Price rallied, once again, on Thursday to turn the intra day trend back up and
reaffirm the daily trend as up.  Some may argue up, we say sideways.  There
are too many things wrong with the many technical divergences throughout this
rally since March, and we cannot be acolytes to this Fed-induced show.  From
early on, 3 August, mention was made in a previous article, S & P – A “Muscled”
, that discussed incongruity between the rally and the character of the
market.  Again, on 14 September, when we said tocall a spade a Fed, S & P – Artificial Stimulation

What is missing most in this rally?  Supply and demand.  For sure, there is no
supply coming into this rally, in general, and there is not a lot of demand, either.  The POMO rally, as we like to call it, [Permanent Open Market Operations],
where the Fed feeds funds to banks for the express purpose of supporting the
stock market, accounts for the buying power going into demand.  Beyond, that,
there is very little other source for demand to drive price higher.  Supply is
absent simply because the Street knows what is going on and will not/cannot
stand in the way of such deep pockets.  Short-term short sellers are getting
punished, [the sins for trading against the trend], but that is about it.

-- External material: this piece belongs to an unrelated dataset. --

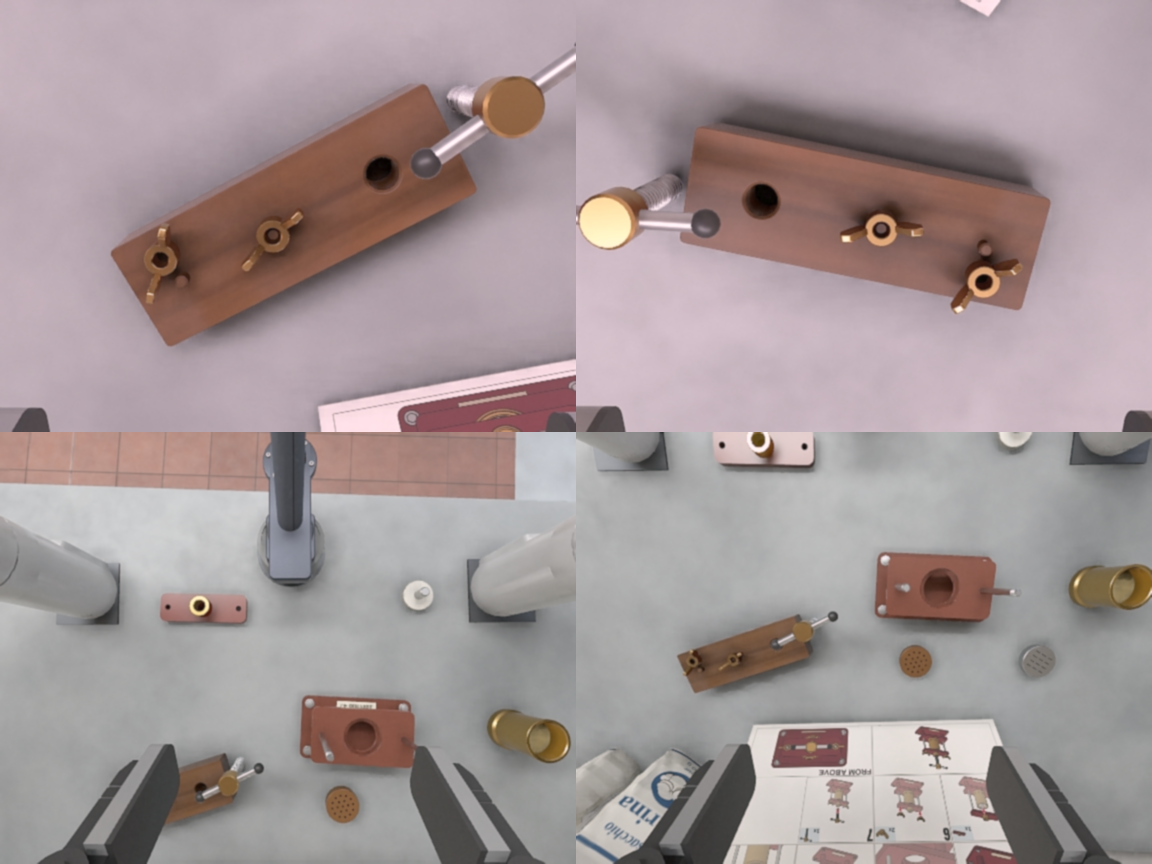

The first chart shows the swing highs since June, June being marked “A.”  The
next swing high, “B,” ran for almost two months and gained about 170 points. 
The next, and current swing high, “C,” lasted for less than a month and gained
about 100 points.   The gains in time and price from “C” over “B” are  much
less than the gains from “B” over “A.”  Clearly, the rally has weakend in both
time and price. 

Also note how the August swing low was above the June swing high.  This is
called bullish spacing and indicates overall market strength.  See how the swing
low of 2 October is under the swing high of late August.  There is no bullish
spacing.  Price is not as strong is the message here.

Compare the last four days’ volume on the current rally with the three preceding
days when price was declining.  Volume is greater on the declines than on the
rallies, the exact opposite of a healthy up trend.  Note how the price ranges are
smaller to the upside than on the decline where ease of movement to the
downside, not what one would expect to see in a rally.

Thursday’s high stopped at the retest high from 29 September, and the price
range was relatively small, notable because it occurred at a point of resistance. 
The next test is the high of the failed probe from 23 September at the 1075 level. 
We expect it will hold.

S&P Daily 2 8 Oct 09

On the second chart, you can see how beginning in September, price was
unable to reach the upper part of the trend line, barely staying half-way in the
channel, and then broke the support channel line very decisively on 1 October. 
Altogether, these pieces of market information suggest caution as to the
character and strength of the present tense market.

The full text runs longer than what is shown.